Rachel didn’t respond, relying on Flora to rattle off in some other direction.
“And another thing—according to Dick the fellow on the box said the pistol he was looking at hadn’t been cleaned right, and Da always made such a fuss about that. I must say it’s all very baffling. I wonder if I couldn’t get hold of a tape of the programme, I’ll ask Biddy Paxton, her brother’s something fruity in the BBC…All right, Ma, you’re worn out and you need a rest. I’ll push off. I just wanted you to know I’m not going to stand any nonsense from Dick, and I won’t do anything without your say-so. There was just something you wanted me for, wasn’t there?”
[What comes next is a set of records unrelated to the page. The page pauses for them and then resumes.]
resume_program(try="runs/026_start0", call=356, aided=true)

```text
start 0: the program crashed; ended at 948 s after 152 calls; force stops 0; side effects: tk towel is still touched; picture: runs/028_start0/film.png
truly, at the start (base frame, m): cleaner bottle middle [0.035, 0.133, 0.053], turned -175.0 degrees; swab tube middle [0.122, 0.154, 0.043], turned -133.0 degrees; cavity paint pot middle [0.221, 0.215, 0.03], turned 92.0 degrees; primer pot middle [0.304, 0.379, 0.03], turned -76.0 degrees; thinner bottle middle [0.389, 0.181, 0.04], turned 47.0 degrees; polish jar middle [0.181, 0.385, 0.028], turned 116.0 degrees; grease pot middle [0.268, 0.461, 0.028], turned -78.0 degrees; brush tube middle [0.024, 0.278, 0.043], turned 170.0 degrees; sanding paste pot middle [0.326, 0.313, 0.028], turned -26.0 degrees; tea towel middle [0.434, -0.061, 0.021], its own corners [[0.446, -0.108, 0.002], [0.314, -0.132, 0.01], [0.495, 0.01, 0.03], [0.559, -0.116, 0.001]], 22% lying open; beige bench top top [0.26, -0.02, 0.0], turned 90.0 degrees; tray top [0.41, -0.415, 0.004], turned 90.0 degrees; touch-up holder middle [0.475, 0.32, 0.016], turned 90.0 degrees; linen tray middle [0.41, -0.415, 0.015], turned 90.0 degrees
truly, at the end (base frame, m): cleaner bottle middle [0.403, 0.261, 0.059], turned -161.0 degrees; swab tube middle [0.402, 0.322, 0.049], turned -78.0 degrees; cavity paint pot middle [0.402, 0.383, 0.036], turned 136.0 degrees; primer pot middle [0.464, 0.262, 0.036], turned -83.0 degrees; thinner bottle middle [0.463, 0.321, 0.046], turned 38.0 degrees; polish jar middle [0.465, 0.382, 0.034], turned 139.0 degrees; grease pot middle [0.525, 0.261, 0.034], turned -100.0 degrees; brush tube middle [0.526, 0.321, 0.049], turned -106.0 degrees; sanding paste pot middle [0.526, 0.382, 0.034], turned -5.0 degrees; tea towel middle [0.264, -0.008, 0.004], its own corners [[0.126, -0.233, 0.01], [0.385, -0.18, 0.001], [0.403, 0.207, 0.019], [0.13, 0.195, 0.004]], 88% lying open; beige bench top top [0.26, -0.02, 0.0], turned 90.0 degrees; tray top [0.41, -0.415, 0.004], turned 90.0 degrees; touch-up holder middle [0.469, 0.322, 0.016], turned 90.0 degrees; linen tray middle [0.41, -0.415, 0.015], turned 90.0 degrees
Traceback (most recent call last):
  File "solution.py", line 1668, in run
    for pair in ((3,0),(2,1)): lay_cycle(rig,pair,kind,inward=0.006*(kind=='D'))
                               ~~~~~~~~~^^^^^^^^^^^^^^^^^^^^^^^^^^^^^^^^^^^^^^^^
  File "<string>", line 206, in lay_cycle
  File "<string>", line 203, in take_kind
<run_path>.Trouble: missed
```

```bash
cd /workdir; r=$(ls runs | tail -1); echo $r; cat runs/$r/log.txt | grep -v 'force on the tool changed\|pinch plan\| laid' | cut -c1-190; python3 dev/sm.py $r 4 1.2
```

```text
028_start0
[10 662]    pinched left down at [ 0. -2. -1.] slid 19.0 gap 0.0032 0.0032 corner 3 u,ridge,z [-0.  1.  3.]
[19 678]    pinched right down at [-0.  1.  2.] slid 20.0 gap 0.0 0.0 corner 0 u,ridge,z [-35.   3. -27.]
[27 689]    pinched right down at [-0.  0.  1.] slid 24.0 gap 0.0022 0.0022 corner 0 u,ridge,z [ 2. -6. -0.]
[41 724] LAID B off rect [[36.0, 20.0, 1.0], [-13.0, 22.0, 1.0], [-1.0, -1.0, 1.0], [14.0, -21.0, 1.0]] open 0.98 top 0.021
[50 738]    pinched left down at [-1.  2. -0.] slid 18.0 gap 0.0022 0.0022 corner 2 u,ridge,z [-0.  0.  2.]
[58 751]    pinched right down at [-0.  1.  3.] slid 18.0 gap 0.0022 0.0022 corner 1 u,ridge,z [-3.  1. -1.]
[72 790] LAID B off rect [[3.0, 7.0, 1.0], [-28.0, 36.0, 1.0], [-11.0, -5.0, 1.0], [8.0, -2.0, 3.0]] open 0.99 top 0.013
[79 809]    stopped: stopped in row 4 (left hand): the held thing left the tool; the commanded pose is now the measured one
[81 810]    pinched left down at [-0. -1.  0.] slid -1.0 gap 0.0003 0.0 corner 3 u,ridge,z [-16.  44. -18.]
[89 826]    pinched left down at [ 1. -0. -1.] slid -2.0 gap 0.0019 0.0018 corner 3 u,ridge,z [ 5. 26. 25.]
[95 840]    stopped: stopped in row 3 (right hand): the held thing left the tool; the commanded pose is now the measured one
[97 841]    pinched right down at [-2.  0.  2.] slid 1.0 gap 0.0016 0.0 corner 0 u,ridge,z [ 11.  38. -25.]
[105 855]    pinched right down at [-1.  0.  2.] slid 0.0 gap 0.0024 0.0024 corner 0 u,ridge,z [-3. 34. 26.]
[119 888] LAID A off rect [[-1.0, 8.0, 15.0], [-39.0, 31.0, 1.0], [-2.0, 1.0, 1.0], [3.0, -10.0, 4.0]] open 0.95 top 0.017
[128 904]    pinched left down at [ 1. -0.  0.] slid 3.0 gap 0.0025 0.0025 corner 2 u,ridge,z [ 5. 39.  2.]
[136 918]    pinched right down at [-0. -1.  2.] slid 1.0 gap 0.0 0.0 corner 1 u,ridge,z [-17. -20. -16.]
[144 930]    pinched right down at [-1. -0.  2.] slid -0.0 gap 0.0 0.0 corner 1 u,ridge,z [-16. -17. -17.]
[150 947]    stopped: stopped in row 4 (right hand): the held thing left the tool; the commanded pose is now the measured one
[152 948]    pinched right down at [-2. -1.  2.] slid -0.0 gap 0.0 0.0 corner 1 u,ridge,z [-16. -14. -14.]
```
Rachel managed to smile. Her chief worry had been that Flora might try to appease Dick by conceding some kind of right over the pistols to him, but that obviously wasn’t now in question. She should have known Flora would do the right thing. She almost always did, though because of her manner those who didn’t know her very well tended to take her minor acts of virtue for a lifelong series of flukes. This was what made the coming deception oddly painful.
“Tape,” Rachel whispered, as if that had been what was on her mind. “Good idea. But don’t tell Biddy it’s about pistol. Or anyone. Only Jack. Private. Family.”
“Yes, of course, Ma. I know they were pretty special to you both, weren’t they?”
“Thank you. No, wait…Just this. I want you to know you’re very good to me, darling. Much, much better than I deserve.”
“Nonsense, Ma, you’re just tired. I’ll send Dilys along, and then you must have a good rest after your lunch. It’s truite au beurre noir for supper, and you’ll want to enjoy that.”
3
Rachel’s midday meal was usually little more than a snack, and then Dilys would put some familiar novel onto the machine and she would lie for an hour or two and half listen to it and nap off for a while into dream and wake and half listen again. Henry James was particularly good to doze to, but Jane Austen too insistently soporific.